This is a yummy version of chicken fajitas. I like that the veggie/meat mix is a lot like you'd get at a restaurant. Usually when I make fajitas the mixture is super juice filled, this is more "dry", not like dry your mouth out dry, just not sopping wet, hopefully that makes sense.
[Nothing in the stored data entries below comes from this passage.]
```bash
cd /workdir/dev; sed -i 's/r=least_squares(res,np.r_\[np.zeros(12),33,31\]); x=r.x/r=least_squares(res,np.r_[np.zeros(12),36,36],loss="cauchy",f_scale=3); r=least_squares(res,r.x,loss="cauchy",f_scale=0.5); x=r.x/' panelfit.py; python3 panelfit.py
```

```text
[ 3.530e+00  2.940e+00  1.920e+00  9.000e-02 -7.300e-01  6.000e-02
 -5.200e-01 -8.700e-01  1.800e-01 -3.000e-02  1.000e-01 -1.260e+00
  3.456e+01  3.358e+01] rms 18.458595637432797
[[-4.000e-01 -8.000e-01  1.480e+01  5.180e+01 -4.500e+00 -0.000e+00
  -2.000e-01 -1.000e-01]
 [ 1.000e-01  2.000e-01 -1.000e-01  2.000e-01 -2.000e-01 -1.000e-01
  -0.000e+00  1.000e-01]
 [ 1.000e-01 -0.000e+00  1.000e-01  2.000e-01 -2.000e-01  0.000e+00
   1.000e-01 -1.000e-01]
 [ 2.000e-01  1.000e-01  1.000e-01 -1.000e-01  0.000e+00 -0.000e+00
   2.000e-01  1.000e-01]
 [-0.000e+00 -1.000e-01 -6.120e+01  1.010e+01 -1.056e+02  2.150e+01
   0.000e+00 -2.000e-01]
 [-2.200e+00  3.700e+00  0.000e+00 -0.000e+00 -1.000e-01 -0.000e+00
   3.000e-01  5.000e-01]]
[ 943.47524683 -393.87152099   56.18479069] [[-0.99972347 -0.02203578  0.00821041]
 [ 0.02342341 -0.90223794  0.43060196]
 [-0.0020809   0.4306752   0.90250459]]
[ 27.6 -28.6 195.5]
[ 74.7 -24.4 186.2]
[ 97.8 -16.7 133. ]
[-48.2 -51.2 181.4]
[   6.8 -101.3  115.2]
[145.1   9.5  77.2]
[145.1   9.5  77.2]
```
I love the addition of the citrus flavor from the limes!
Adapted from this recipe:
Marinade:
¼ cup fresh lime juice (about 3-4 limes)
1/3 cup water
2 tablespoons vegetable oil
2 large cloves garlic, minced
1 teaspoon salt
3 teaspoons vinegar
2 teaspoons soy sauce
½ teaspoons chili powder
½ teaspoon liquid smoke
¼ teaspoon black pepper
1/8 teaspoon onion powder
1 tsp lime zest
Fajitas:
1 1/2 pounds chicken breasts (about 3 large chicken breasts) cut into strips or pieces
1 yellow onion, cut into thin strips
1 green pepper, cut into thin strips
1 red (or orange) pepper, cut into thin strips
8 ounces fresh mushrooms, quartered
1 teaspoon soy sauce
2 tablespoons water
½ teaspoon fresh lime juice (a quick squeeze of a cut lime)
½ teaspoon lime zest
dash of salt and pepper
Combine all marinade ingredients in a small bowl. Place chicken in a ziploc bag and pour the marinade ingredients over the top. Seal the bag and place in the refrigerator and let marinate for 2-3 hours.
After marinading, take chicken out of the bag and discard the marinade. Grill or broil the chicken until done. Keep in a bowl w/foil in a warmed oven to keep warm.
In a large nonstick skillet, heat 1 tablespoon oil over medium heat and add the onion, mushrooms and peppers. Stir fry until softened but still crisp tender. Add soy sauce, water, lime juice, lime zest, and salt and pepper. Cook another 2-3 minutes, stirring frequently. Slice chicken thinly on the diagonal and toss with the vegetables in the skillet. Serve immediately with flour tortillas (my favorite are the ones you cook yourself) and top with tomatoes, guacamole, cheese, sour cream, and whatever else you want.